A competição em São Paulo é mais acirrada do que no Nordeste, mas a Intermédica vem ganhando share de competidores não verticalizados, como Amil, SulAmérica e Bradesco Saúde. Enquanto as concorrentes repassam uma inflação médica galopante, a Intermédica, por ter um custo mais baixo, tem feito ajustes mais moderados.

“Precisa ver o quanto estão enfeitando a noiva. Confio muito mais num modelo em que a família segue como investidora de longo prazo”, diz um gestor do ‘time Hapvida’.

Com DNAs parecidos e um perfil geográfico complementar, no mercado dá-se como óbvia — ao menos em teoria — uma fusão das duas companhias mais à frente. A Hapvida vai usar parte dos recursos da oferta para expandir seu modelo para o Sul e Sudeste, onde deve concorrer em clientes e ativos com a Intermédica.

“Seria o casamento perfeito. Agora, com o preço estabelecido pelo mercado, pode ser que essa fusão venha a sair do papel”, diz um investidor.

O risco para ambos os casos é o adversário comum: a UnitedHealth, dona da Amil.  A empresa — um gigante de US$ 230 bilhões nos EUA — perde dinheiro no Brasil há três anos  e está tentando acertar o passo, mas não há sinal de que esteja conseguindo. No ano passado, a Amil lançou discretamente o ‘Next’, um plano ‘low cost’ voltado para pessoas físicas e pequenas empresas, com mensalidades que começam em cerca de R$ 150, no Rio e na Grande São Paulo. Por enquanto, ele ainda engatinha.

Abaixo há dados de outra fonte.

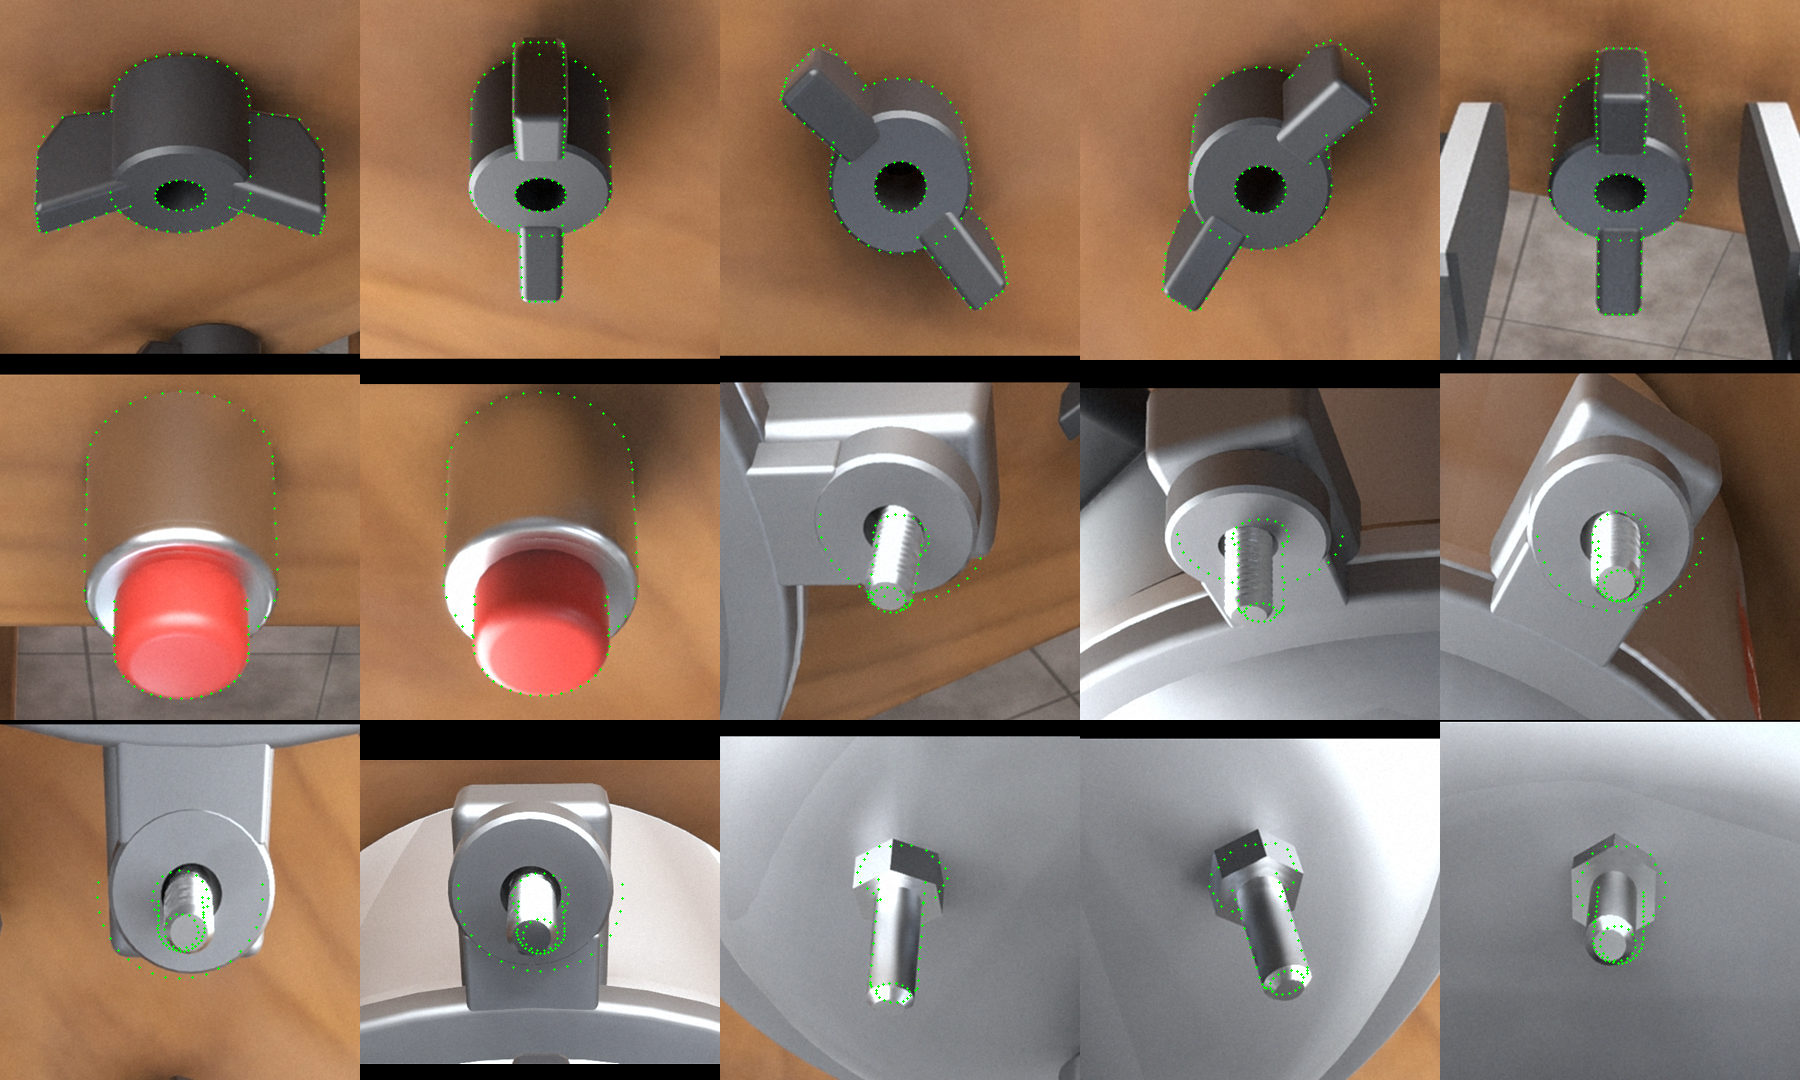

Uma fonte que conhece ambas as empresas diz que a Hapvida tem que evitar ‘overpromise‘ e ‘underdeliver‘ (prometer demais e entregar de menos).

“A Hapvida provavelmente vai ter um dos melhores IPOs da história do setor de saúde, mas temo que eles não estejam preparados para o que vem depois. Com a empresa listada, qualquer negativa de atendimento vai atrair muita atenção, e a chance de eles não conseguirem entregar é enorme.” Para esta fonte, a Intermédica — que está saindo a um desconto — parece menos atraente agora, mas tem um negócio mais sustentável no longo prazo.